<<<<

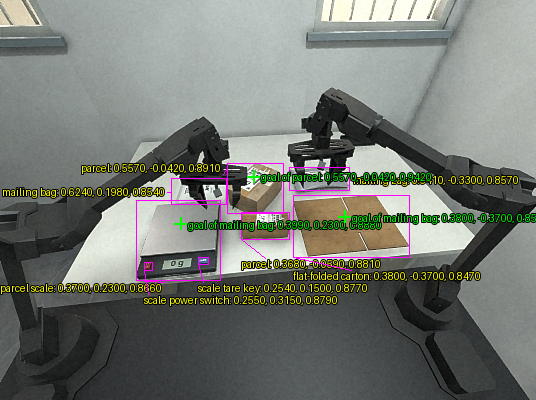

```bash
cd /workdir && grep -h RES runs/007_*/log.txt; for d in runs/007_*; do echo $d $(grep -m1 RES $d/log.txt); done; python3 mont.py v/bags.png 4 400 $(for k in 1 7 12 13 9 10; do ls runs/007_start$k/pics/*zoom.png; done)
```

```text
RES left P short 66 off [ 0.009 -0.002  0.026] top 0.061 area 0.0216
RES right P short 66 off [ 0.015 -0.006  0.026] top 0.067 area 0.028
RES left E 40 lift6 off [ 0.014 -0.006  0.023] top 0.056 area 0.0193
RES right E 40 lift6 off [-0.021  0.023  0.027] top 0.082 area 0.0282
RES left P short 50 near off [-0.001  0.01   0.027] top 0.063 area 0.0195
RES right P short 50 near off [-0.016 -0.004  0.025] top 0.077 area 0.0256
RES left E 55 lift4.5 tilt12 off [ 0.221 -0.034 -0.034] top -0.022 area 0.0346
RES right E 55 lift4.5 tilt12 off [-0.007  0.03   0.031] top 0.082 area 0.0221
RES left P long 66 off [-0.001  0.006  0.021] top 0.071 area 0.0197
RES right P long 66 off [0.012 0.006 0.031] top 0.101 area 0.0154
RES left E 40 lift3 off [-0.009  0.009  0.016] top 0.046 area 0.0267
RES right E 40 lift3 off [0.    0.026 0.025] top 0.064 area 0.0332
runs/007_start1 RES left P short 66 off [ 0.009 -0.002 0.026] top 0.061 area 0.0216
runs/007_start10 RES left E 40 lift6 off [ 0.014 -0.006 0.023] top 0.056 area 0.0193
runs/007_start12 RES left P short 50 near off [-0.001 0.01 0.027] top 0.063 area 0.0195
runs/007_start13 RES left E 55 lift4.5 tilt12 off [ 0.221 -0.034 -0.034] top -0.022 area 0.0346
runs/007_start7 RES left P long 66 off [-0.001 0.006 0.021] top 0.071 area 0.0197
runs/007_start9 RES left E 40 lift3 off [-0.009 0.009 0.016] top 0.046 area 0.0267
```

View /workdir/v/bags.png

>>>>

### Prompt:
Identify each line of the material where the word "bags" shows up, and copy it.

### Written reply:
cd /workdir && grep -h RES runs/007_*/log.txt; for d in runs/007_*; do echo $d $(grep -m1 RES $d/log.txt); done; python3 mont.py v/bags.png 4 400 $(for k in 1 7 12 13 9 10; do ls runs/007_start$k/pics/*zoom.png; done)
View /workdir/v/bags.png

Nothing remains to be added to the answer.